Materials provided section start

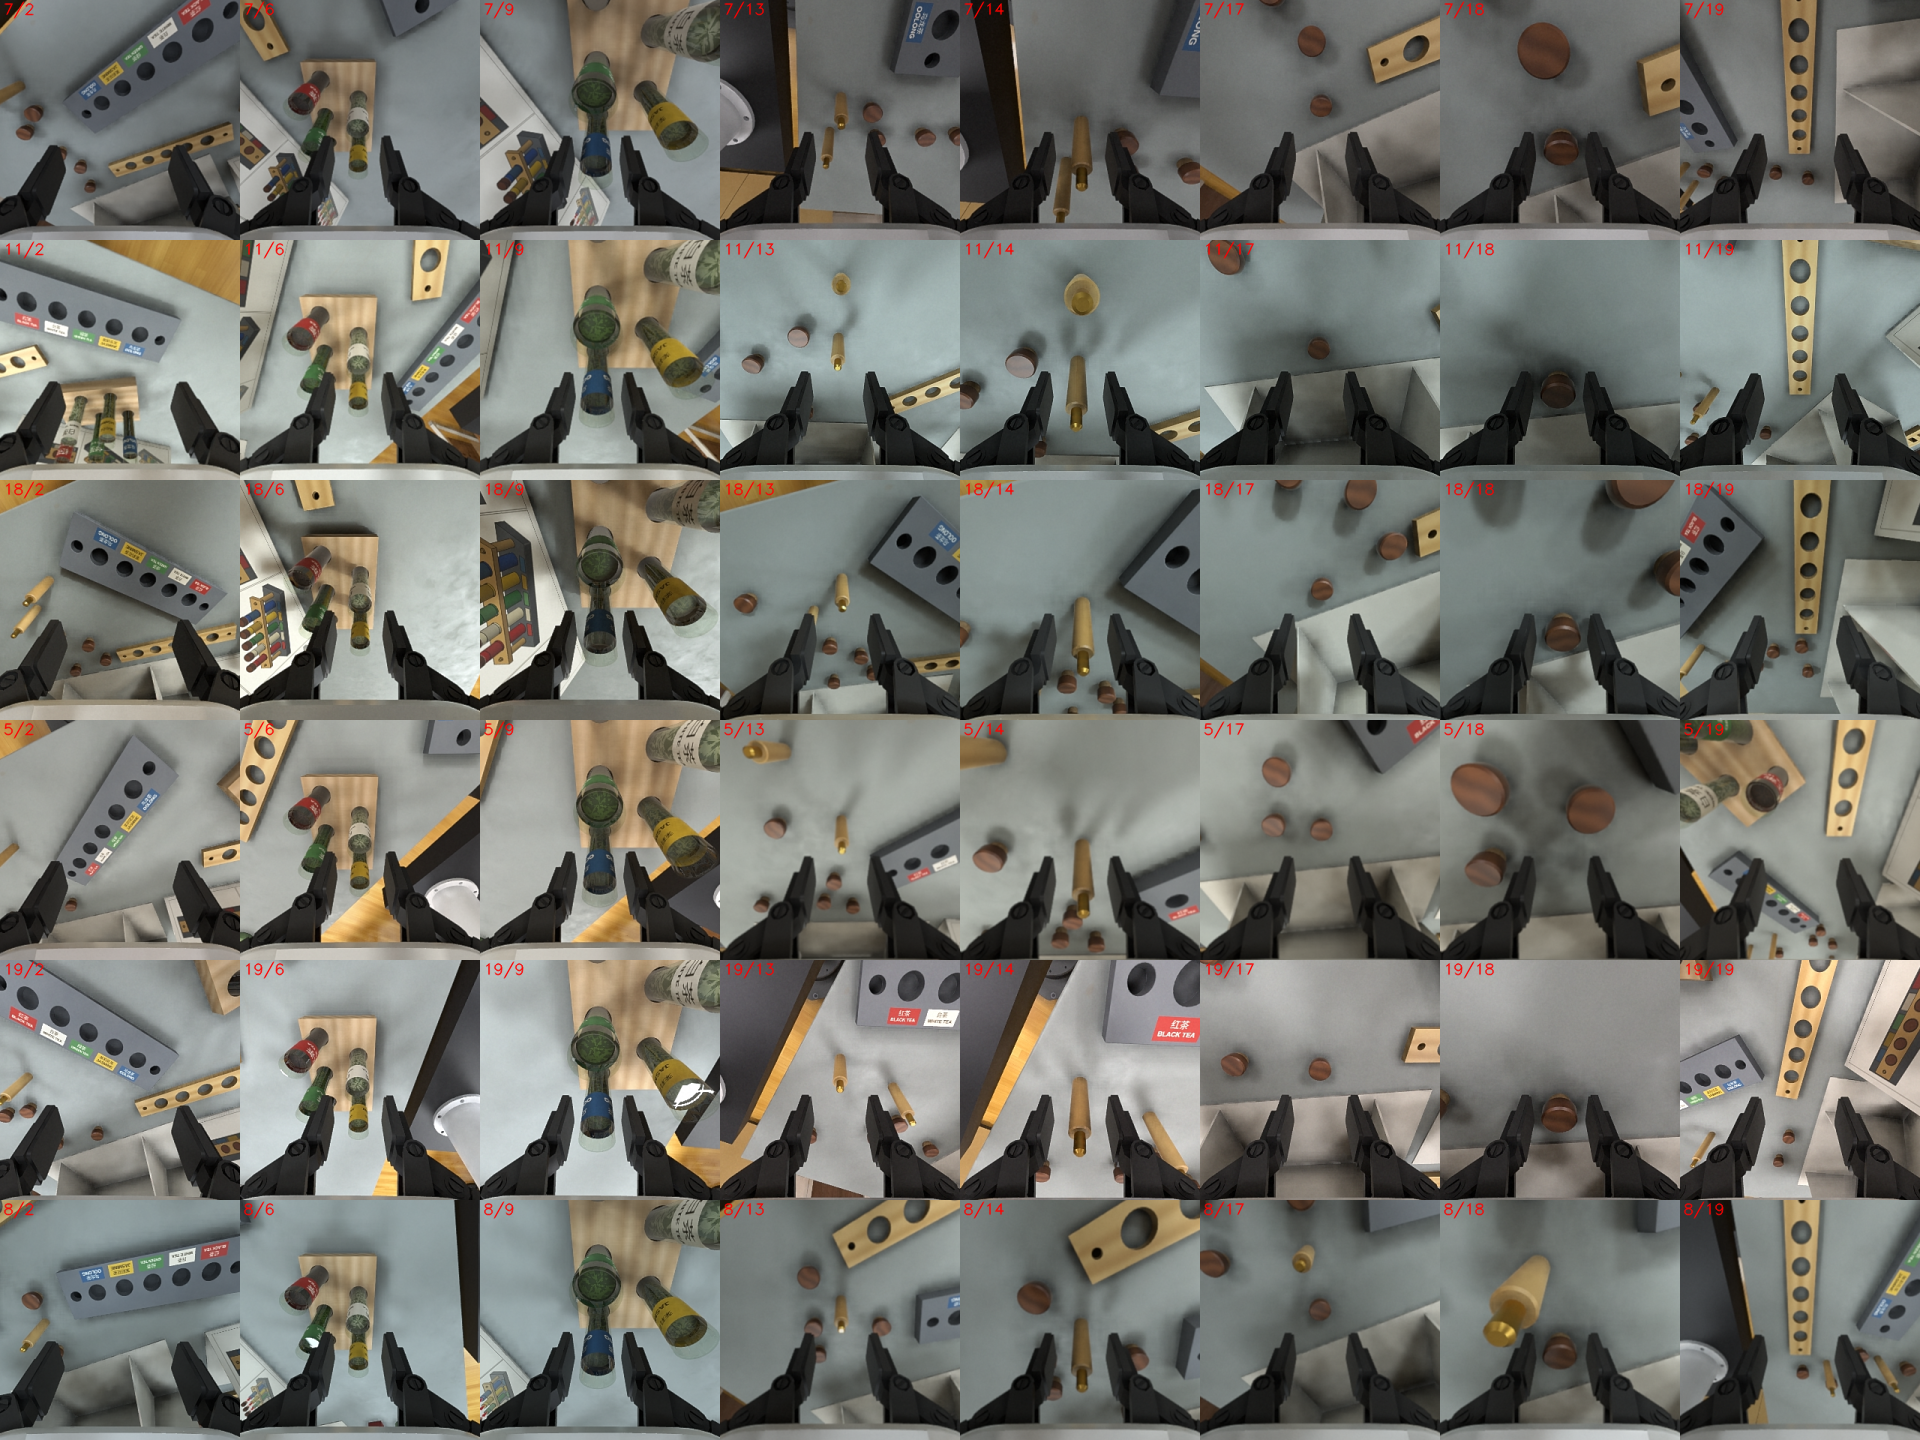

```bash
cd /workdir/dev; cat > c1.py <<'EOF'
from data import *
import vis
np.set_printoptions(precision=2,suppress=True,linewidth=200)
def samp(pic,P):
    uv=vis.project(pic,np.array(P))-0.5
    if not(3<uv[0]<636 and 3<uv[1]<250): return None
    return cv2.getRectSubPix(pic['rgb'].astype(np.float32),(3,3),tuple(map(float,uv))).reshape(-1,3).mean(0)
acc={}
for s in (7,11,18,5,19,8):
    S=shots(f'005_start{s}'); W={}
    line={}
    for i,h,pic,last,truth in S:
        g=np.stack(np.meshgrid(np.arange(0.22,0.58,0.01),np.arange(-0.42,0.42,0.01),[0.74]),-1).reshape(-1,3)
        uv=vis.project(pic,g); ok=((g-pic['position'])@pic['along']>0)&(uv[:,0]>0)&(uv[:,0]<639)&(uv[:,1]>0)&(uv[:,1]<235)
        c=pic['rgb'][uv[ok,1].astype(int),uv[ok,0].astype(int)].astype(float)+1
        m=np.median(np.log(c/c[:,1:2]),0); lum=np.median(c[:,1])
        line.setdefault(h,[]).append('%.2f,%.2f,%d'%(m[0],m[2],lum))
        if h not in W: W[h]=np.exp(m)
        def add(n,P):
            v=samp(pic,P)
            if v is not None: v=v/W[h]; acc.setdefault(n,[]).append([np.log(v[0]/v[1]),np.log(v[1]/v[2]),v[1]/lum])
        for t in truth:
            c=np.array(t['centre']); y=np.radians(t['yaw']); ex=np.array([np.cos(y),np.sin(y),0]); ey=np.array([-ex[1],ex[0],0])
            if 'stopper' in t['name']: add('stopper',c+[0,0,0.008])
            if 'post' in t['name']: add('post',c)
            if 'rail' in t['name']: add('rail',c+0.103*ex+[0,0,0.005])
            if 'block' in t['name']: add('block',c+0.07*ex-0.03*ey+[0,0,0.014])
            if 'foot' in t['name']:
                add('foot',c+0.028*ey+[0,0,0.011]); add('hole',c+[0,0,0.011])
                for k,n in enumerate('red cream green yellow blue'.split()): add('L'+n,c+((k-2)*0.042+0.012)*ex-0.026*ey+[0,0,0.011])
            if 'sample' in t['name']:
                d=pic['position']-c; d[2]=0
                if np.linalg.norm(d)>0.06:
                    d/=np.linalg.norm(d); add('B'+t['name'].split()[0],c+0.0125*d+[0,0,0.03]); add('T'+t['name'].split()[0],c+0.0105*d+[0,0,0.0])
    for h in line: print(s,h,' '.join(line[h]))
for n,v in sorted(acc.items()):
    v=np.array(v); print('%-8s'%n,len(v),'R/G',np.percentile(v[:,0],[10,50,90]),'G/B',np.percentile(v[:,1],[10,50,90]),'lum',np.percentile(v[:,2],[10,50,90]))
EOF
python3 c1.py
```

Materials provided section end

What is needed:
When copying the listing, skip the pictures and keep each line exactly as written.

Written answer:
```bash
cd /workdir/dev; cat > c1.py <<'EOF'
from data import *
import vis
np.set_printoptions(precision=2,suppress=True,linewidth=200)
def samp(pic,P):
    uv=vis.project(pic,np.array(P))-0.5
    if not(3<uv[0]<636 and 3<uv[1]<250): return None
    return cv2.getRectSubPix(pic['rgb'].astype(np.float32),(3,3),tuple(map(float,uv))).reshape(-1,3).mean(0)
acc={}
for s in (7,11,18,5,19,8):
    S=shots(f'005_start{s}'); W={}
    line={}
    for i,h,pic,last,truth in S:
        g=np.stack(np.meshgrid(np.arange(0.22,0.58,0.01),np.arange(-0.42,0.42,0.01),[0.74]),-1).reshape(-1,3)
        uv=vis.project(pic,g); ok=((g-pic['position'])@pic['along']>0)&(uv[:,0]>0)&(uv[:,0]<639)&(uv[:,1]>0)&(uv[:,1]<235)
        c=pic['rgb'][uv[ok,1].astype(int),uv[ok,0].astype(int)].astype(float)+1
        m=np.median(np.log(c/c[:,1:2]),0); lum=np.median(c[:,1])
        line.setdefault(h,[]).append('%.2f,%.2f,%d'%(m[0],m[2],lum))
        if h not in W: W[h]=np.exp(m)
        def add(n,P):
            v=samp(pic,P)
            if v is not None: v=v/W[h]; acc.setdefault(n,[]).append([np.log(v[0]/v[1]),np.log(v[1]/v[2]),v[1]/lum])
        for t in truth:
            c=np.array(t['centre']); y=np.radians(t['yaw']); ex=np.array([np.cos(y),np.sin(y),0]); ey=np.array([-ex[1],ex[0],0])
            if 'stopper' in t['name']: add('stopper',c+[0,0,0.008])
            if 'post' in t['name']: add('post',c)
            if 'rail' in t['name']: add('rail',c+0.103*ex+[0,0,0.005])
            if 'block' in t['name']: add('block',c+0.07*ex-0.03*ey+[0,0,0.014])
            if 'foot' in t['name']:
                add('foot',c+0.028*ey+[0,0,0.011]); add('hole',c+[0,0,0.011])
                for k,n in enumerate('red cream green yellow blue'.split()): add('L'+n,c+((k-2)*0.042+0.012)*ex-0.026*ey+[0,0,0.011])
            if 'sample' in t['name']:
                d=pic['position']-c; d[2]=0
                if np.linalg.norm(d)>0.06:
                    d/=np.linalg.norm(d); add('B'+t['name'].split()[0],c+0.0125*d+[0,0,0.03]); add('T'+t['name'].split()[0],c+0.0105*d+[0,0,0.0])
    for h in line: print(s,h,' '.join(line[h]))
for n,v in sorted(acc.items()):
    v=np.array(v); print('%-8s'%n,len(v),'R/G',np.percentile(v[:,0],[10,50,90]),'G/B',np.percentile(v[:,1],[10,50,90]),'lum',np.percentile(v[:,2],[10,50,90]))
EOF
python3 c1.py
```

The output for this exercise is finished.